Langsam ging ich an einem Tisch vorbei, griff mir einiges an Obst und schritt dann weiter zu Kuchel, die mich mit ihrem Schokoladenmund anstrahlte.
„Mama!" rief sie herüber, während ich mich vor ihr hockte.
„Willst du Banane, Kuchel?" fragte ich und schälte dabei die gelbe Frucht. Sie duftete mir süßlich entgegen. „Mmmh..." gab ich von mir und biss selbst gierig ein Stück ab, um sie danach der Kleinen in den Mund zu schieben. Es schien ihr zu schmecken.

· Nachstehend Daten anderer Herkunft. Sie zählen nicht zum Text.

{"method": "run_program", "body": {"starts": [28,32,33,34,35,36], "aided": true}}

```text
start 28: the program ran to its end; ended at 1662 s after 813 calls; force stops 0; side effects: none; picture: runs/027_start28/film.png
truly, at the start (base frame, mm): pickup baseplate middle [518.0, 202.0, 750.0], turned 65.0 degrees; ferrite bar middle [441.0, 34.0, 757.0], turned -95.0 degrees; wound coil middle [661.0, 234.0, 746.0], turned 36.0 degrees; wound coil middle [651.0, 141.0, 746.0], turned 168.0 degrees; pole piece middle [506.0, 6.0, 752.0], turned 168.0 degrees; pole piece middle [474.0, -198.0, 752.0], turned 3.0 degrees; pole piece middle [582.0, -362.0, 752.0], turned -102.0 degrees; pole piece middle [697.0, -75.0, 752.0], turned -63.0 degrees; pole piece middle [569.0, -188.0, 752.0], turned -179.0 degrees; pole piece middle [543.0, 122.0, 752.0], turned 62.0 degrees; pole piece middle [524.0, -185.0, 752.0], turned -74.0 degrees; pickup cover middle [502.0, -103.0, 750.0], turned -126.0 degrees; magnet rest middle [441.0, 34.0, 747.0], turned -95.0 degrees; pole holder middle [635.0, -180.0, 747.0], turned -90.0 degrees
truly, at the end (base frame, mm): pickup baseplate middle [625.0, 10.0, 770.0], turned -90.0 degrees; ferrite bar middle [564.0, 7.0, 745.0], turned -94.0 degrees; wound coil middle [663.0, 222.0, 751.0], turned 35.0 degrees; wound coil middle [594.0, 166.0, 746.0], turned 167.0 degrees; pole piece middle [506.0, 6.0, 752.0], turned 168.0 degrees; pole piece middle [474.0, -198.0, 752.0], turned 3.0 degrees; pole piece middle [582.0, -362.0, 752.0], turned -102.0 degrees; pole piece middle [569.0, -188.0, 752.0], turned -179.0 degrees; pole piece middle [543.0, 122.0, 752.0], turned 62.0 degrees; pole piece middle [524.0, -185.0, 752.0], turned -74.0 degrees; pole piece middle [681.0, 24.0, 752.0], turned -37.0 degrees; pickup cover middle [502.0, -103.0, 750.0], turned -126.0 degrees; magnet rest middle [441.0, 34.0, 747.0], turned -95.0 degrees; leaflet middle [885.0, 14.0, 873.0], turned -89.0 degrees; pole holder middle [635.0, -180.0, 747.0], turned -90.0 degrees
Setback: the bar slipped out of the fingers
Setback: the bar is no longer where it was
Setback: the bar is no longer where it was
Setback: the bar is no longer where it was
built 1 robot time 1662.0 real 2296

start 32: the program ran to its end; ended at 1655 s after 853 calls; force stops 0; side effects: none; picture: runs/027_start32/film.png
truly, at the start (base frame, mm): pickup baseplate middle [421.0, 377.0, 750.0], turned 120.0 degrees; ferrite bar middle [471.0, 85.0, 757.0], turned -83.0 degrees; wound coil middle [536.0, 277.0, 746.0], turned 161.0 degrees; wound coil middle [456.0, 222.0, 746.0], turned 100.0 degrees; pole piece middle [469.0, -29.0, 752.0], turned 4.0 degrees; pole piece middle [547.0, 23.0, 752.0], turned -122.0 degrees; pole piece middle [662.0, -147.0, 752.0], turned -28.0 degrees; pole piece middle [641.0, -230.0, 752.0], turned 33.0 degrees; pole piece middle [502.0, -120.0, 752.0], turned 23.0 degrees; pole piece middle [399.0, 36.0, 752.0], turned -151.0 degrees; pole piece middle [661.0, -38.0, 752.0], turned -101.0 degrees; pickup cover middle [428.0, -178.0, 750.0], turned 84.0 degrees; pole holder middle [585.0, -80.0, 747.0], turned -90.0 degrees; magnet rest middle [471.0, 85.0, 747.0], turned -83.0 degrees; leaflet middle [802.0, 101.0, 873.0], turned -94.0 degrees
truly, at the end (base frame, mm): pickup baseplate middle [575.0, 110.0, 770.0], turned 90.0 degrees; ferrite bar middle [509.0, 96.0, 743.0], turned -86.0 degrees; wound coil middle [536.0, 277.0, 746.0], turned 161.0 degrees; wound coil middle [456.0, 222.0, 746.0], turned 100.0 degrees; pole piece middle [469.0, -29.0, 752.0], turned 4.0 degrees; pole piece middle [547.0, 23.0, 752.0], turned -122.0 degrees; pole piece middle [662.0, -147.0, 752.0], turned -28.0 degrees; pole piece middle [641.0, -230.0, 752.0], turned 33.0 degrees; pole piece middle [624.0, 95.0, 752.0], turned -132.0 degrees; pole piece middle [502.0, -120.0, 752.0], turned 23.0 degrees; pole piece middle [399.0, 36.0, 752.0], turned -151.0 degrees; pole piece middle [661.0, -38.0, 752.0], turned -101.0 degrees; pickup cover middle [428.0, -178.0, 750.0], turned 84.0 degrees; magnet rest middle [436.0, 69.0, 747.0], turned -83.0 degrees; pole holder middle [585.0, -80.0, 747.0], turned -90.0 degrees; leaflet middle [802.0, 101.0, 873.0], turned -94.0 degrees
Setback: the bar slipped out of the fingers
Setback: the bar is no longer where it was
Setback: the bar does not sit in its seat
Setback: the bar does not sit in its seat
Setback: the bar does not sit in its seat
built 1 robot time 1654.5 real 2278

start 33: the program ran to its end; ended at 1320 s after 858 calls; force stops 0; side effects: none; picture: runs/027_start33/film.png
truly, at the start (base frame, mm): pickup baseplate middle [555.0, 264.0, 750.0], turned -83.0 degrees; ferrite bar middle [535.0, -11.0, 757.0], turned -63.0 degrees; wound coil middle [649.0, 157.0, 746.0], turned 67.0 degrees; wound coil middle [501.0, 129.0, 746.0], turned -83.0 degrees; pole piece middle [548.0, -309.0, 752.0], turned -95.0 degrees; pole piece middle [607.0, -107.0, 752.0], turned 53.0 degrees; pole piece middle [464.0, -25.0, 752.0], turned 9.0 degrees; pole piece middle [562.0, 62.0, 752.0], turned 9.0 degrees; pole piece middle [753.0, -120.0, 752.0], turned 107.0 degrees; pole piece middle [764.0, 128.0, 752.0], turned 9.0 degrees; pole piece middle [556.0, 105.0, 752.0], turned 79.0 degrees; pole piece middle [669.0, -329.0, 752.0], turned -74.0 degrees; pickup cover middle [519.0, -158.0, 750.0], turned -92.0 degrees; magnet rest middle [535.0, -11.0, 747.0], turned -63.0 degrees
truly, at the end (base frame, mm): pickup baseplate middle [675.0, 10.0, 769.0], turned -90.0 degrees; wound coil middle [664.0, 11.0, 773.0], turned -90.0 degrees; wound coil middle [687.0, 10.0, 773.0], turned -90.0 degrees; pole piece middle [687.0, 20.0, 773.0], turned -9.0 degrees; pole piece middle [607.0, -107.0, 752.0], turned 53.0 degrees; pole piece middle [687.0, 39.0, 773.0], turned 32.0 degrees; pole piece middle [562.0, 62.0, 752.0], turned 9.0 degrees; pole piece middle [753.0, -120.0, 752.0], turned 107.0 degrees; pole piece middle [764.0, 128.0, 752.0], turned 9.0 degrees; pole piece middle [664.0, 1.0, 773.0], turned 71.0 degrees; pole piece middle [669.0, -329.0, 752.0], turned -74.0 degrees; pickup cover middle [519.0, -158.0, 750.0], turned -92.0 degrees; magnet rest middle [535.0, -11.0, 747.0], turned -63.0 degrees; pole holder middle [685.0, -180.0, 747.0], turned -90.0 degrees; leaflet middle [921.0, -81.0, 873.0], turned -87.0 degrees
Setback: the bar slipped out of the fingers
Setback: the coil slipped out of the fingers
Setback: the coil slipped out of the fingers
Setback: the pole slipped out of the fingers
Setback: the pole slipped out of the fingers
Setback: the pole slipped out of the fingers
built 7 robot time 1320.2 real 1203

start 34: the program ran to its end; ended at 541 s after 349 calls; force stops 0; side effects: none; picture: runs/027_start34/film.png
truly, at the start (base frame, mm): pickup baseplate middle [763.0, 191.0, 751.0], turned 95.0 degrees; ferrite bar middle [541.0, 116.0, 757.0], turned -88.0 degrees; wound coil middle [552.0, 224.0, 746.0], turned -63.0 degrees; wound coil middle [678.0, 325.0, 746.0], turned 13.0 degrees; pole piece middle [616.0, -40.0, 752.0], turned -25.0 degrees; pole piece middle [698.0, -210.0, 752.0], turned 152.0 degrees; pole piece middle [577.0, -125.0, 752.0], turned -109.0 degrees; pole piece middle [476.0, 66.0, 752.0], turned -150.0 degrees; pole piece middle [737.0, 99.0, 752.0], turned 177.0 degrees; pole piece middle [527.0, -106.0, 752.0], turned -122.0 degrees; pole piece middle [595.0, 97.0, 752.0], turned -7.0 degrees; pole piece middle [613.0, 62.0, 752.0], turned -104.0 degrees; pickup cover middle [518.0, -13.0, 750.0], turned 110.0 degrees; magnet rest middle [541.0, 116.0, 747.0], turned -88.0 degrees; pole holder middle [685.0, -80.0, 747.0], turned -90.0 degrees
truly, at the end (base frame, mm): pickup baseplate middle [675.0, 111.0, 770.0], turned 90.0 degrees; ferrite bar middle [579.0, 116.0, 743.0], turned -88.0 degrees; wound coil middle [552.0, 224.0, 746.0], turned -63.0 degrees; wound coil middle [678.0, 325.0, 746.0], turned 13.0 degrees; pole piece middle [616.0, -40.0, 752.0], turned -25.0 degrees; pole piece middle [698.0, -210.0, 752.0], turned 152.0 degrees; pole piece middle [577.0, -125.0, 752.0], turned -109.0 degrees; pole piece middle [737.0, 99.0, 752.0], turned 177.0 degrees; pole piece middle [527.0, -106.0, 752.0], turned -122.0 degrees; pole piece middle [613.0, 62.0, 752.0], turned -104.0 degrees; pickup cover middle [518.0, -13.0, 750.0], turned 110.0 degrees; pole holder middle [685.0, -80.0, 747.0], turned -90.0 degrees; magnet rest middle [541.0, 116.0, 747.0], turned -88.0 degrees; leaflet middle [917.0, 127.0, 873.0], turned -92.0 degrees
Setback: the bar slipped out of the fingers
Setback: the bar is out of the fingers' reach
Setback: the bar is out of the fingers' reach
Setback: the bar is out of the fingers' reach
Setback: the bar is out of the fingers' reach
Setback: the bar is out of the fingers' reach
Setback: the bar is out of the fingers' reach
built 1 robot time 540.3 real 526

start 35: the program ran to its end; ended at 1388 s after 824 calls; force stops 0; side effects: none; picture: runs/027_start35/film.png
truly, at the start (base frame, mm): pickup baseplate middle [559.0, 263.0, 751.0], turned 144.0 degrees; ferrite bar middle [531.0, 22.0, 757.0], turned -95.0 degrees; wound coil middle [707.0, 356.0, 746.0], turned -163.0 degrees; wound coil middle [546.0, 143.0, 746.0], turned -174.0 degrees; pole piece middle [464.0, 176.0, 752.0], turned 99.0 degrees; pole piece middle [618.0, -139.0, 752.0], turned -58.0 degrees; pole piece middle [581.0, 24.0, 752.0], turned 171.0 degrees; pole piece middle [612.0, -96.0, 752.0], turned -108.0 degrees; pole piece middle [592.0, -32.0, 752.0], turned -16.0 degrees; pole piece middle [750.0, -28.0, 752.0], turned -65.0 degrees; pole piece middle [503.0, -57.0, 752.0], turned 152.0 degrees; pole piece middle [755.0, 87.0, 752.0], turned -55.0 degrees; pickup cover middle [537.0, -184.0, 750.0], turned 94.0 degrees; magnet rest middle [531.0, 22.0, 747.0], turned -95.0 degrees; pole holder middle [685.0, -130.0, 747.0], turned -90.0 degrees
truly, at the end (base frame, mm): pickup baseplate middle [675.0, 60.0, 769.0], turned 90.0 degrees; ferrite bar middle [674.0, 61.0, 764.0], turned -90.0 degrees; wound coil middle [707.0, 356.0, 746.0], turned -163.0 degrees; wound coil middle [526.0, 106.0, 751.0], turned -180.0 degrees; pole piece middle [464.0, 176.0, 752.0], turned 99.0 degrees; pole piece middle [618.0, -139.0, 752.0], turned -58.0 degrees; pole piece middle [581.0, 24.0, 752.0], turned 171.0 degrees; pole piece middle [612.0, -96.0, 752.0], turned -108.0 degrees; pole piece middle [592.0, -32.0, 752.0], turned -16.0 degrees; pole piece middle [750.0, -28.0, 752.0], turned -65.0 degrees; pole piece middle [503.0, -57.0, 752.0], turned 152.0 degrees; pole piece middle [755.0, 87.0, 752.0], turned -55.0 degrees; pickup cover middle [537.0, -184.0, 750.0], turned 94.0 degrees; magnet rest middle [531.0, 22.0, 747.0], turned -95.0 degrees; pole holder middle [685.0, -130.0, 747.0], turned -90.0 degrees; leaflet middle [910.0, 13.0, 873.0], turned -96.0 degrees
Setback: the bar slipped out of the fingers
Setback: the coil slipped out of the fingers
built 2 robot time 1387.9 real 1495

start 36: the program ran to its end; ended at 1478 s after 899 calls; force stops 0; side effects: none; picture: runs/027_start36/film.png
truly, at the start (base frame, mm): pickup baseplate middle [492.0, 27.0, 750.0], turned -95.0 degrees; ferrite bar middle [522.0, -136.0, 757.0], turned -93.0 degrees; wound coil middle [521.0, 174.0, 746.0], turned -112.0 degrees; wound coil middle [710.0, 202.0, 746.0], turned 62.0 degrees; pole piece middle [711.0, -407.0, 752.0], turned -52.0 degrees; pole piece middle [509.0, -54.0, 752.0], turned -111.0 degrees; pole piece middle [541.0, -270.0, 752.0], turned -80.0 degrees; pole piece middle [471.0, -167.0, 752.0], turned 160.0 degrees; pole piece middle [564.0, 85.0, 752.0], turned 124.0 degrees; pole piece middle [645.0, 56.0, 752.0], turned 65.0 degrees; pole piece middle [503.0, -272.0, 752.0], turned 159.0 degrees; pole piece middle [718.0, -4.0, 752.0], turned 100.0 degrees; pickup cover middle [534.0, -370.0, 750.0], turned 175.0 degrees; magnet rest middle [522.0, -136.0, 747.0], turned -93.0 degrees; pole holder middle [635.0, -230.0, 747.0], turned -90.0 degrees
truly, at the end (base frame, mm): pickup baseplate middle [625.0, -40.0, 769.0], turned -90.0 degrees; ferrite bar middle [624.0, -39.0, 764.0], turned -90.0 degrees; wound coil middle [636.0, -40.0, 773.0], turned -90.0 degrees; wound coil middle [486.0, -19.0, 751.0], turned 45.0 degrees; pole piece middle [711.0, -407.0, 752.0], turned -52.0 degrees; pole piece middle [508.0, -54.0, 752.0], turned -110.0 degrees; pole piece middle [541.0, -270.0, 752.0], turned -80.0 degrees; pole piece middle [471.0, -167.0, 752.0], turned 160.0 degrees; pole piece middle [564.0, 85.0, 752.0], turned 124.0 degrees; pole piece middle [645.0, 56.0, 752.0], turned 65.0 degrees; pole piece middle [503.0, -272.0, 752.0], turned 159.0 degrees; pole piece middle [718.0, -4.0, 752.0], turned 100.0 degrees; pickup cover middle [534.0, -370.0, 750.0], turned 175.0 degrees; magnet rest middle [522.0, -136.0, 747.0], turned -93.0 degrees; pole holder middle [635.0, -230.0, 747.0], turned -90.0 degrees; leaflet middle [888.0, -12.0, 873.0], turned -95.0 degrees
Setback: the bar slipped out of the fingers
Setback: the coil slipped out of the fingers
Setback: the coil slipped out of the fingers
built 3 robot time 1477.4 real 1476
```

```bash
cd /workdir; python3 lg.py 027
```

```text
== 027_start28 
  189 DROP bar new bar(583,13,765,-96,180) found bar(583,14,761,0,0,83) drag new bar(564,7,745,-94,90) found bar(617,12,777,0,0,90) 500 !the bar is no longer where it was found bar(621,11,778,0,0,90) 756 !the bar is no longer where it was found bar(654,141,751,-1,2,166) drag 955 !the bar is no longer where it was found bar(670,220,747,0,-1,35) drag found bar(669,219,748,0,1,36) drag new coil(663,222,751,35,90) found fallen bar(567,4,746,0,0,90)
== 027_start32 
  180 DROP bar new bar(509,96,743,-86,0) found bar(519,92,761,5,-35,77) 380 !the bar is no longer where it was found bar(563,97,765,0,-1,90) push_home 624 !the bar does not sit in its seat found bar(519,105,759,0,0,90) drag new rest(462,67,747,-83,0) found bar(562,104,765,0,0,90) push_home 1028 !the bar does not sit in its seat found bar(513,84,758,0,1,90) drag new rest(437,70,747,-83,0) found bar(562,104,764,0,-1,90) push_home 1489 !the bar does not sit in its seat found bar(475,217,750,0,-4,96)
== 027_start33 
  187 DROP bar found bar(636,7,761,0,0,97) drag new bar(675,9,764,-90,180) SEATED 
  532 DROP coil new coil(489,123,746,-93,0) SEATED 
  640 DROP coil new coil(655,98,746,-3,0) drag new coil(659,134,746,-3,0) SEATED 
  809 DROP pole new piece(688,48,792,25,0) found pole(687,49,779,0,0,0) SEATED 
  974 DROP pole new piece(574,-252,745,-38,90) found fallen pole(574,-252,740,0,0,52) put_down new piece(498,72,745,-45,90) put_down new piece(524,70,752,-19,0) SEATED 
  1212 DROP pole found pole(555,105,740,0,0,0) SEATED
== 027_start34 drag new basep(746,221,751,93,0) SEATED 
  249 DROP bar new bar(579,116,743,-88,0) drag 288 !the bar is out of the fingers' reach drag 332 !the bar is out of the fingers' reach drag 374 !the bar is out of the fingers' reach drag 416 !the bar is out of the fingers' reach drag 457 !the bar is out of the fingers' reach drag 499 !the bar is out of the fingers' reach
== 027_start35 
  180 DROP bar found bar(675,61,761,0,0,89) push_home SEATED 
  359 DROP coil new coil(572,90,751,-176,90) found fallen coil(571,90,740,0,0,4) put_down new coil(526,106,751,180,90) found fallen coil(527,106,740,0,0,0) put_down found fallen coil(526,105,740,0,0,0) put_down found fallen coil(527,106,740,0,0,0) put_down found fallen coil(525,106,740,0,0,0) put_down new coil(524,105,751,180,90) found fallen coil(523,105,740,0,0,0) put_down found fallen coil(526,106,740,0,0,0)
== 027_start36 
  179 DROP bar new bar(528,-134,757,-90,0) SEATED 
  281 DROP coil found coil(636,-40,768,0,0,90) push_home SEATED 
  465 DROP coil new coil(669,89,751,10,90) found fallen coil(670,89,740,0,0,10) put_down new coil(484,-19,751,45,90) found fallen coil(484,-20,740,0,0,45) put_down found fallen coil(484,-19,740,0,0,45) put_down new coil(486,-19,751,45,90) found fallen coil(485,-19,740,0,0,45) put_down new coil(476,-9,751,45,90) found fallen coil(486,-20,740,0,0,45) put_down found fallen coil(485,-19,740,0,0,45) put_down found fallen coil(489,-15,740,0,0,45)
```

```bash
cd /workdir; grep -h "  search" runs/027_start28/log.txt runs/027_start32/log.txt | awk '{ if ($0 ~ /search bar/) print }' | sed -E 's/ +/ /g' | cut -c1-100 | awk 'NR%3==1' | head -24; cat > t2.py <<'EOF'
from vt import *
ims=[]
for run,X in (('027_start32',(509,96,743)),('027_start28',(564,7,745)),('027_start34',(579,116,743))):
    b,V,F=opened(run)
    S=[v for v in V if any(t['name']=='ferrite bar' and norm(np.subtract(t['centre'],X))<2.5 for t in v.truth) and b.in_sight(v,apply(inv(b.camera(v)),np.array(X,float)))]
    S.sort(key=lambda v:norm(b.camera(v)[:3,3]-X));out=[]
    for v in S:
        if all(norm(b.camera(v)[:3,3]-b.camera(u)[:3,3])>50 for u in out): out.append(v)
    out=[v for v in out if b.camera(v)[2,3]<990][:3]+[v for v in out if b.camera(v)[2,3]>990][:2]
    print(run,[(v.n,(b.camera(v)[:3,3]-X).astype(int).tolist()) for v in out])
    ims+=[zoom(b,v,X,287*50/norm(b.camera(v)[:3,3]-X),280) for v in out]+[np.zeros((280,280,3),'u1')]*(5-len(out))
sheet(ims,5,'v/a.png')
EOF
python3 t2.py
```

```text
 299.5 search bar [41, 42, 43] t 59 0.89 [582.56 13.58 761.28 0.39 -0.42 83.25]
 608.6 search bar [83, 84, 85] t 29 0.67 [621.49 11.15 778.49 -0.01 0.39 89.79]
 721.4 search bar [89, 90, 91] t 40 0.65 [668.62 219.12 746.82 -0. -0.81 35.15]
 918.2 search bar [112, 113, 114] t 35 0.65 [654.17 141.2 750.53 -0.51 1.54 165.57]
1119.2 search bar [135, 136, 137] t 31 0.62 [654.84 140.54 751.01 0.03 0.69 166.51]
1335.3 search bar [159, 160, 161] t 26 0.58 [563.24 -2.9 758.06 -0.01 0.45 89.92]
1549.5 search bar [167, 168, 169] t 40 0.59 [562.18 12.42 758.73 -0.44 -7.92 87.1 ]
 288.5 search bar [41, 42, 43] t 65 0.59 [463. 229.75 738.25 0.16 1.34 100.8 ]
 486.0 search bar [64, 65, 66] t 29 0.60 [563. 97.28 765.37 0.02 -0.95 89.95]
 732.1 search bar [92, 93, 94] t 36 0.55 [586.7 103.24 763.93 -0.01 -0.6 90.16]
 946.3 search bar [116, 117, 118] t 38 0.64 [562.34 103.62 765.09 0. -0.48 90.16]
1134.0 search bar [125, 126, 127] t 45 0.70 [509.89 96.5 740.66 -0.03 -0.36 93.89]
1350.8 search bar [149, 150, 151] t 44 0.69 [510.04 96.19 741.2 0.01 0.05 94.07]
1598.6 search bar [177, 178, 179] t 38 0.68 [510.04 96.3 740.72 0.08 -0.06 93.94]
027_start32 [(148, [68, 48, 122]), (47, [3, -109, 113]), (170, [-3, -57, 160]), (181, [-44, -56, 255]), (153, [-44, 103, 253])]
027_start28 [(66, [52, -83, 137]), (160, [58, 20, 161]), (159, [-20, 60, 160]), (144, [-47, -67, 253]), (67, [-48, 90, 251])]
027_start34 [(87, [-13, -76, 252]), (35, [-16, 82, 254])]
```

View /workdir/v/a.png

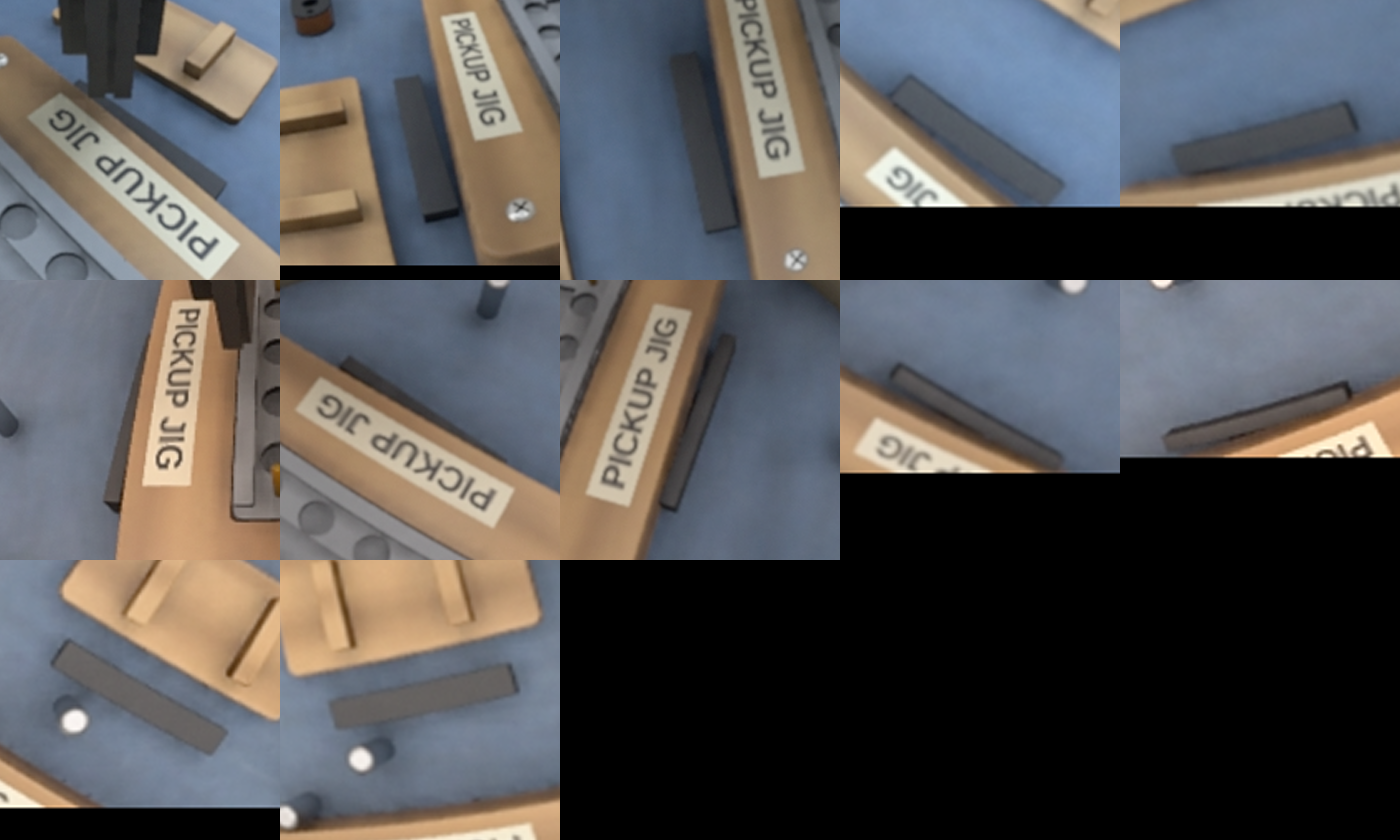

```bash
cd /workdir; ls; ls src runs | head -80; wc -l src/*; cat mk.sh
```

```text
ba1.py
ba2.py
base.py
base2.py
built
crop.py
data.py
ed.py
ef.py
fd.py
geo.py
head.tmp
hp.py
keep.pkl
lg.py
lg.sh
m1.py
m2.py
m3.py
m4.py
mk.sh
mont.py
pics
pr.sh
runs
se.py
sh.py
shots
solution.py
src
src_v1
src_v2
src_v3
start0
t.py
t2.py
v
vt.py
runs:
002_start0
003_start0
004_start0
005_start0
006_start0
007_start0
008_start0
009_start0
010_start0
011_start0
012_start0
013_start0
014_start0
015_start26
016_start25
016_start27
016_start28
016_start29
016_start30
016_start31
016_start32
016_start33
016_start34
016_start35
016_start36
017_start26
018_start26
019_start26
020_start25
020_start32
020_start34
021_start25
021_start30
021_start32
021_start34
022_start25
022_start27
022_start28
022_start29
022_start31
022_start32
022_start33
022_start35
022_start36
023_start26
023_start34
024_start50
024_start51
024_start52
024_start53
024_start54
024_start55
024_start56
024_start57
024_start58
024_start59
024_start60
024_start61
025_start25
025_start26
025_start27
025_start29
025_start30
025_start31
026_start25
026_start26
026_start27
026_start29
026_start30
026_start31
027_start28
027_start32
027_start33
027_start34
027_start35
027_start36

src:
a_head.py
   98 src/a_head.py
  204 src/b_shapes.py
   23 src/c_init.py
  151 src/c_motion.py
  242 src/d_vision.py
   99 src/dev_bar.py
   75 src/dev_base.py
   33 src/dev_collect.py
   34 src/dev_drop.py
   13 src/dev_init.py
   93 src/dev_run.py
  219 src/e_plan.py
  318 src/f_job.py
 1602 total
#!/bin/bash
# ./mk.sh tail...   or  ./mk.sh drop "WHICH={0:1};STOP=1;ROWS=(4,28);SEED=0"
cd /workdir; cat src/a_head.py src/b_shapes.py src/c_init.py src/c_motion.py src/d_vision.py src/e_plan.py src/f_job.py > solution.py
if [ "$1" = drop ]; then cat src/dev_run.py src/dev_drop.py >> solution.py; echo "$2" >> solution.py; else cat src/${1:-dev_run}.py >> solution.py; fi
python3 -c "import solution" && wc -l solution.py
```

„Wenn du sie so weiter zustopfst, scheißt sie uns heute Nacht zu." äußerte Levi genervt. Neugierig nahm er mir einer meiner Bananen aus der Hand und schälte sie selbst. „Was ist das schon wieder?"
„Banane, Levi. Übrigens bekommt Kuchel davon eher Verstopfung..." meinte ich nur und aß den letzten Bissen, um der Kleinen nicht noch mehr davon zu geben.

„-dN-!" rief eine vertraute Stimme nun. Onyankopon kam zu mir geschritten und gesellte sich mit einem Teller Meeresfrüchte zu uns. Levis Blick wurde plötzlich finster. Er starrte auf die Platte, welche Weichtiere, Tittenfische und Garnelen beherbergte, so als hätte er einen Geist gesehen.
„So einen Fraß esst ihr? Widerlich..." äußerte er und machte dabei bereits einen Schritt zur Seite. Ich konnte ihn gut verstehen. Viele dieser Speisen rochen gewöhnungsbedürftig und teilweise schon zu fischig. Doch Onyankopon machte dies nichts aus – im Gegenteil. Er machte sich einen Spaß daraus, einen halben Arm eines Titenfisches in sich einzusaugen und schmatzte dabei lachend.
„Herrlich!" meinte er, doch Levi hielt sich nur noch die Hand vors Gesicht. Ich musste grinsen. Wahrscheinlich hatte er sogar Gänsehaut vor Ekel.
„Ich gehe..." schnauzte er nun und verschwand Richtung Hanji. Ein Seufzen entglitt mir.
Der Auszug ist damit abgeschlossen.